Amanah dari Lipatan

Seperti paparan saya tentang memaksa diri sendiri agar disiplin
berkarya dan keyakinan bahwa jumlah latihan penting, seharusnya
sekarang ini saya dapat mengulang pemaksaan di masa lalu, misalnya
satu tulisan setiap hari, disebar ke beberapa tempat kegiatan blog.
Situs ini, [#direktif](http://direktif.web.id), [Google
Plus](https://plus.google.com/u/0/100145856129045595138/about), dan
satu lagi [Wislog](http://wislog.blogspot.com), harus diisi
secara rutin. Masak kalah oleh semangat memasang foto di Flickr?

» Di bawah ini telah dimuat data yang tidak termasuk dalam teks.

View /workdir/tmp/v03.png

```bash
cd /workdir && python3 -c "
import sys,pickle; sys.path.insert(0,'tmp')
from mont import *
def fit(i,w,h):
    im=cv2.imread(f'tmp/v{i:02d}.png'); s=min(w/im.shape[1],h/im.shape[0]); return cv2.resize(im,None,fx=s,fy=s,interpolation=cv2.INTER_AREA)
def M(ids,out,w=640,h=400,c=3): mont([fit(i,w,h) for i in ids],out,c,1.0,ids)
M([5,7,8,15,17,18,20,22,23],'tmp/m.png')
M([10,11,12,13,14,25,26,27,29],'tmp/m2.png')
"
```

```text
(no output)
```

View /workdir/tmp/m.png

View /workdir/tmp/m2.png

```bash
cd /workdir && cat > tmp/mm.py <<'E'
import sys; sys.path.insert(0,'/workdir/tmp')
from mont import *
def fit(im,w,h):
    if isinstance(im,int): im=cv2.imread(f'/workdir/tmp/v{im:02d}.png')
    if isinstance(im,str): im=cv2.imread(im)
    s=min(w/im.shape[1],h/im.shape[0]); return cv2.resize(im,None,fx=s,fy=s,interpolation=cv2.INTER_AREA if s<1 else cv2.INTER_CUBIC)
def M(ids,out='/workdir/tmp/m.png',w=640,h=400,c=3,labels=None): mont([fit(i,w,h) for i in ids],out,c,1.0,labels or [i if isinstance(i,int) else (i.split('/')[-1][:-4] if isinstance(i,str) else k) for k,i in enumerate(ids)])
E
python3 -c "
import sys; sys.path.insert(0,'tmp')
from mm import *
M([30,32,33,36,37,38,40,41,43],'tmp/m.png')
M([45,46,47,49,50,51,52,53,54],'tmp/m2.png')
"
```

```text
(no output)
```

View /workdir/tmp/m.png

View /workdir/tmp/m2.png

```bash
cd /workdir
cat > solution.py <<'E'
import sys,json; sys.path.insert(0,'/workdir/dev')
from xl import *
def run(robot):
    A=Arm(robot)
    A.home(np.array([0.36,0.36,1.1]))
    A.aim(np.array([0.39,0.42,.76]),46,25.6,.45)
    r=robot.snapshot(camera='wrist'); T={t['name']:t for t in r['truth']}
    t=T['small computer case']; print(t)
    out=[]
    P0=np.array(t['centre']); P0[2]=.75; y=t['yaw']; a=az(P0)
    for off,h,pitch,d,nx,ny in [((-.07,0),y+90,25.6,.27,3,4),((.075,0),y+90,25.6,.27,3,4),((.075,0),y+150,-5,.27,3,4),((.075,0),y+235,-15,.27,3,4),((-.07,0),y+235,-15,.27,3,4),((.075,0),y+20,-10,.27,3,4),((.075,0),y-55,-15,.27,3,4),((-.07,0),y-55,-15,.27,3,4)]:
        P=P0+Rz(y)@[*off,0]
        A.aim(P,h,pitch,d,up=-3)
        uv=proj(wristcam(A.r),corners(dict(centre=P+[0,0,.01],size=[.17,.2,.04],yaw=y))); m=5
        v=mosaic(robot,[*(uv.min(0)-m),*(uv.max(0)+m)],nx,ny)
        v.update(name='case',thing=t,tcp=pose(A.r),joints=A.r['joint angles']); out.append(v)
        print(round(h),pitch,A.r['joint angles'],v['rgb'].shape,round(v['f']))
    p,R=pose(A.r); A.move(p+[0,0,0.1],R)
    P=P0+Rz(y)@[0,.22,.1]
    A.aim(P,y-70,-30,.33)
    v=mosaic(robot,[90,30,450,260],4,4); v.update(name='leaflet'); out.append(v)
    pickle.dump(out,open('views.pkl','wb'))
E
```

Salah satu alat latihan yang sudah saya gunakan beberapa kali adalah
Facebook. Dengan ukuran teks yang lebih leluasan dibanding
mikroblog, Facebook terasa nyaman. Hal serupa yang terasa
mengasyikkan di Google Plus. Sayang juga jika ide-ide disebar
serampangan di mikroblog, apalagi ditandai urutan angka. Saya
setuju penuh dengan [tulisan Affan Basalamah tentang
kultwit](http://affanzbasalamah.wordpress.com/2011/04/04/10-alasan-kenapa-kultwit-harusnya-dijadikan-blog-saja/),
sampaikanlah dengan elegan.

Seorang teman menyarankan saya menuliskan bagian-bagian penting dari
buku yang sedang saya baca. Usulnya seperti doa kemarin sore: [Yudha
P. Sunandar](http://myudhaps.wordpress.com/) tiba-tiba menghadiahi saya buku tebal dan bertopik
berat, [Dunia yang
Dilipat
](http://www.kutukutubuku.com/2008/open/22454/dunia_yang_dilipat_),
oleh [Yasraf Amir Piliang](https://www.facebook.com/people/Yasraf-Amir-Piliang/1470919345).
Tentu gembira dihadiahi buku, Terima kasih, Yudha!

"Dunia yang Dilipat"

Mulailah terasa bahwa ini amanah dan tantangan agar khazanah yang
ada di buku tsb. tidak berhenti sampai saya baca, melainkan harus
terus dialirkan. Harus sanggup, coba dulu! Bismillah.